A veces la vida nos regala sorpresas inesperadas. Mi historia comenzó una noche mientras dormía, cuando mi buena amiga me hacía preguntas que yo contestaba dormido.

Life Lessons

A veces la vida nos regala sorpresas inesperadas. Mi historia comenzó una noche mientras dormía, y mi buena amiga me hacía preguntas que yo respondía en sueños. Una vez me preguntó: «¿Qué te gustaría tener más que nada, un Maserati o algún otro coche de lujo?» Yo solo murmuré en respuesta: «Un saxofón». Al día siguiente, me lo contó, y esa pequeña charla nocturna, aparentemente insignificante, cambió mi vida para siempre.

Siempre fui un gran admirador de Jimi Hendrix y The Rolling Stones, y el rock fue mi pasión. Sin embargo, la guitarra nunca me resultó «mía». La música siempre fue importante, pero el instrumento debía ser aquel que realmente pudiera transmitir mis emociones. Entonces pensé: «¿Por qué no el saxofón?» Parecía inesperado, pero también la elección más acertada.

Desde ese momento, todo cambió. Empecé a tocar el saxofón, asistí a talleres y estudié en el conservatorio. La música se convirtió en mi verdadera vocación. A lo largo de mi carrera, tuve la suerte de compartir escenario con artistas como Paco de Lucía y Enrique Morente. Esos encuentros me enseñaron que la música no es solo técnica o instrumento, sino una forma de comunicación, un lenguaje universal.

Sin embargo, los últimos años los he pasado en las calles de Madrid, interpretando mis composiciones para los transeúntes. Hoy soy uno de los últimos músicos callejeros de España. Antes, las actuaciones dejaban algún beneficio: la gente se detenía, escuchaba, agradecía y dejaba unas monedas. Ahora, la mayoría pasa de largo, como si yo no existiera. Pero ni eso me detiene. Sigo tocando porque la música es vida en sí misma.

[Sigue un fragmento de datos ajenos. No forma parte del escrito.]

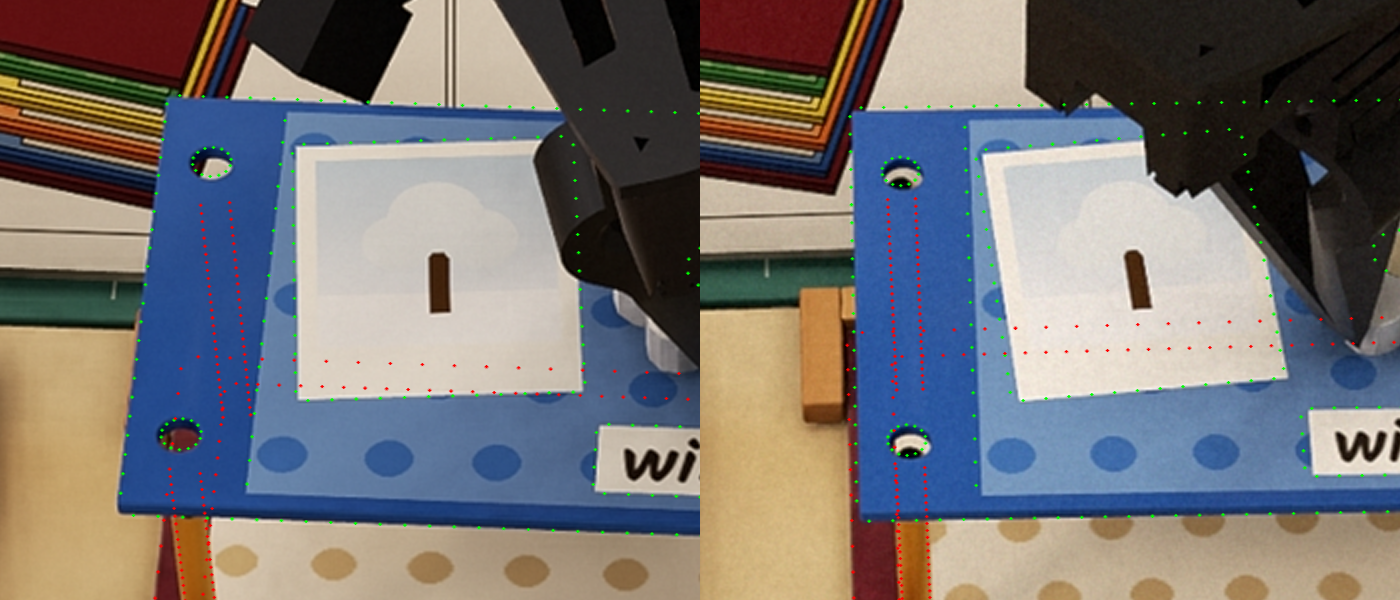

A mis 72 años, aún salgo con el saxofón en mano, incluso cuando el termómetro marca cinco grados. Podría parecer difícil, pero siento una armonía total: la música me da energía, y los oyentes fugaces, aunque solo escuchen un instante, me inspiran a continuar. Cada nota, cada sonido, es un pedazo de mi alma que comparto, aunque no siempre lo perciban.

La música, especialmente el saxofón, me ha enseñado paciencia, disciplina y honestidad. Al tocar en la calle, no hay escenario ni focos; solo tú, el instrumento y el bullicio de la ciudad. En esa sencillez hay una belleza incalculable: la conexión verdadera, auténtica y sin artificios. Es un recordatorio de que la esencia de la música no está en los aplausos, sino en su capacidad de conmover, de detener por un instante el ritmo frenético del día.

A menudo recuerdo aquella noche en que, medio dormido, murmuré «saxofón». ¿Quién diría que una palabra susurrada en sueños cambiaría todo? Me abrió un nuevo camino, me convirtió en músico, me regaló millones de momentos de alegría y cientos de encuentros con personas extraordinarias.

Quizás lo importante no es lo que tienes, sino lo que haces. A veces la respuesta llega de forma inesperada: en un sueño, en una señal, en quienes te comprenden. Mi historia con el saxofón es una historia de pasión, perseverancia y de que nunca es tarde para seguir tu vocación.

Aunque el mundo cambie y la gente parezca menos atenta, la música perdura. Une, sana e inspira. Soy feliz por seguir tocando, por salir a la calle incluso con frío, y ver cómo un poco de su magia llega a los que pasan. Porque la música es vida, y mientras pueda exhalar notas a través del saxofón, estaré vivo, lleno de energía y alegría.